I posted this to a thread on GCC port but I worded it nicely so here is an idea if you all are truely concerned about better detection which I hear is the focus of the dec release (so this is too late for that I think)

I feel this is important feature feedback to perhaps GREATLY improve your detection ability over modestly variable lighting WHICH is in fact the ‘real world’ of movable field of view robotics basically.

My focus is use of 3-color bands being recognized over as broad of a difference in brightness as you can possibly handle. I was going to myself vary your ‘brightness’ and sample at 3 levels basically to get as many tries to find object as possible. The lack of synchronizing and setting things via I2C has slowed that effort. The issue is Pixy today is so very highly sensitive to precise environmental (lighting) that I have almost given up on it so I applaud efforts to better it’s detection.

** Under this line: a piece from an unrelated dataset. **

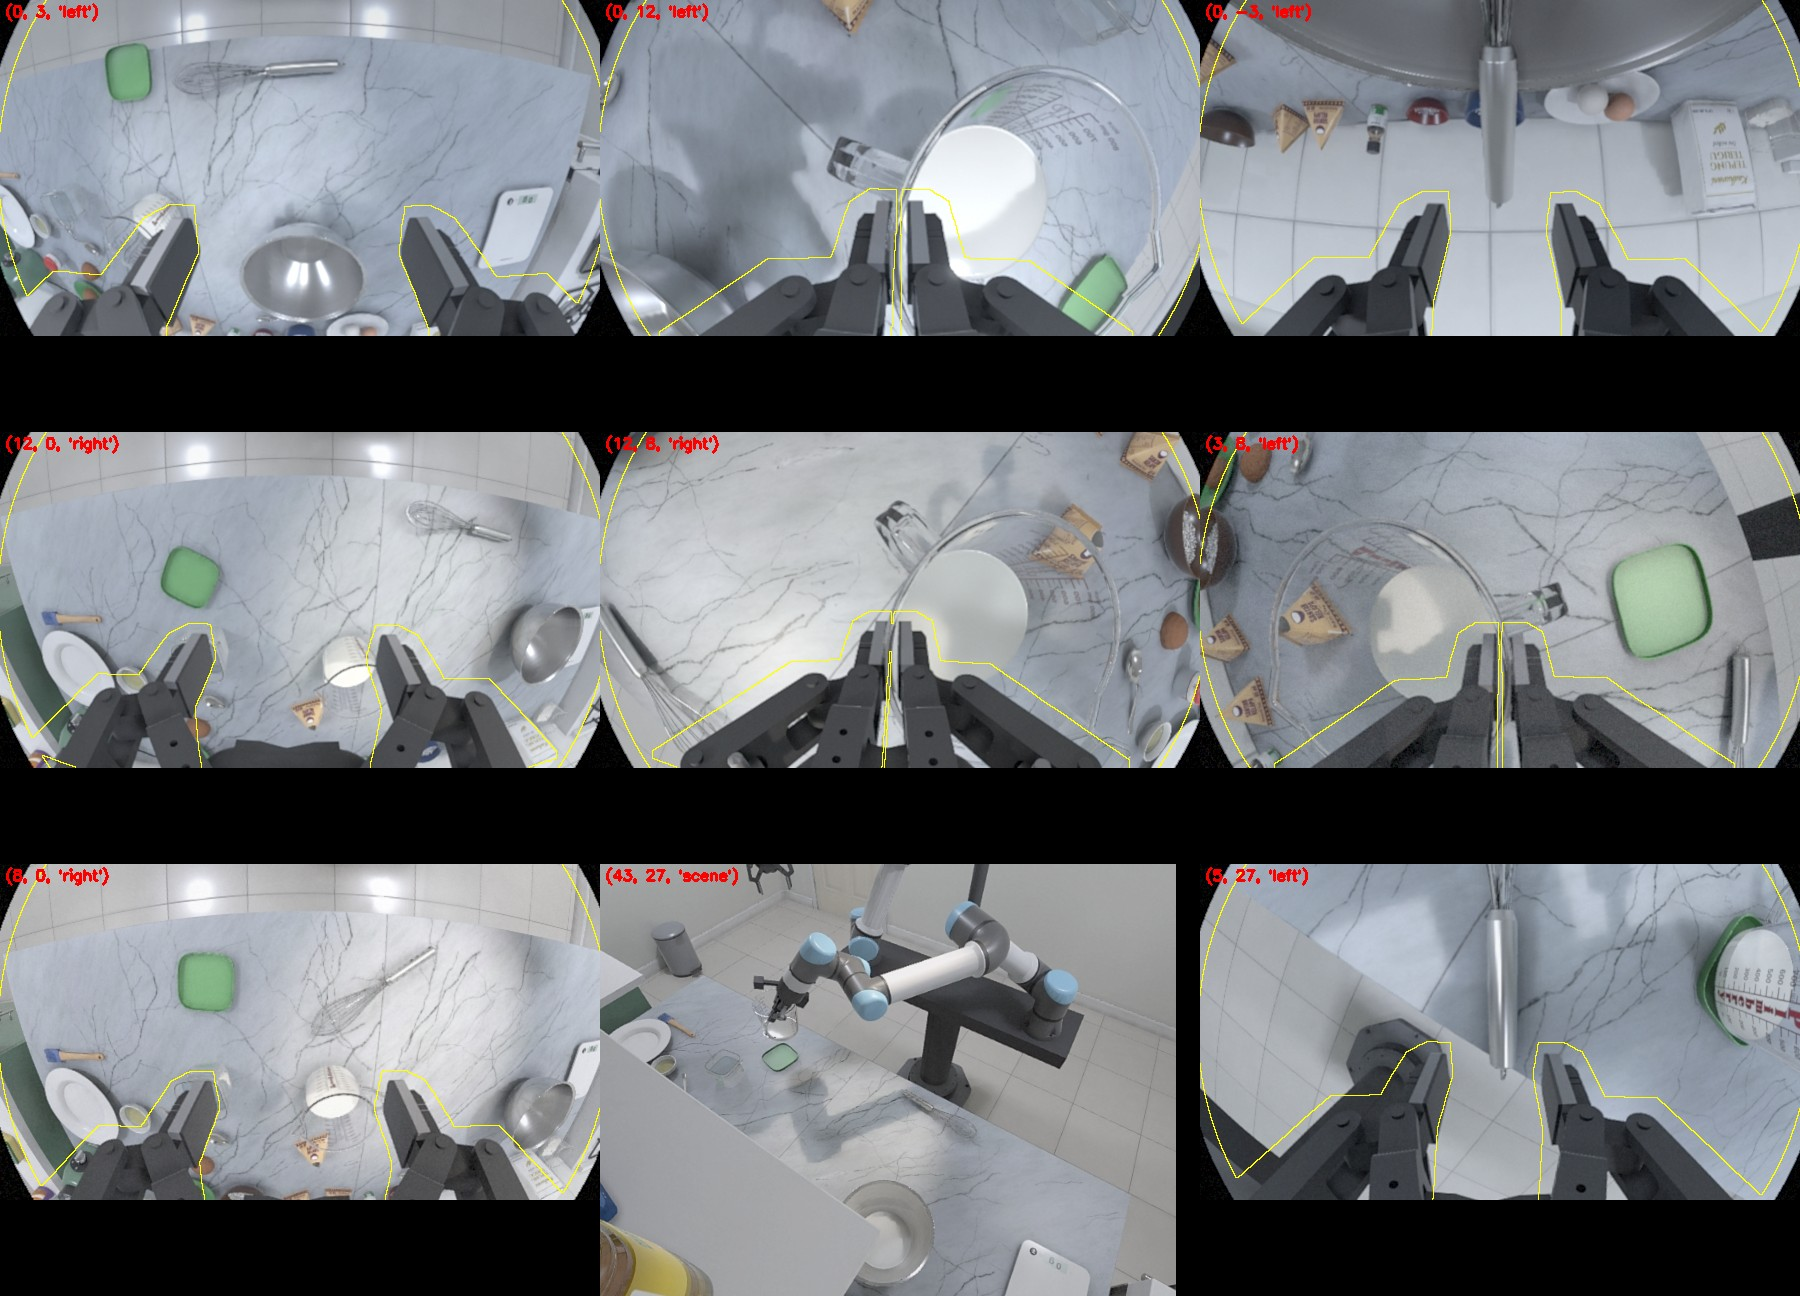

The ‘dream’: It would be great if Pixy could sort of rotate between a few brightness settings internally in it’s frame sampling to better it’s detection (this slows effective frame rate but would be highly desirable from my point of view and I am certain MANY customers of Pixy would benefit). Maybe in a 4-frame cycle where over some dynamic range of say 50% is used. This is then a mode for this sampling where if a user sets this mode called ‘dynamic sample range’ or similar name to 50% then over the 4 frame cycle the 1st frame is at brightness of 50% of user setting, second frame is 75% (half of setting below), 3rd frame at 125% and fourth frame at 150% (user setting + this value). I’m not really sure but feel that this would GREATLY help cover brightnesses at the expense of slower effective frame rate. Now of course movement between frames means there could be multiple objects very close to each other but the user’s problem is that he must figure this out based on his application. My issue is lack of detection unless brightness is just right and I have only a very specific color code to detect so it is there or not and ‘not’ is a ‘bad’ thing and my main issue.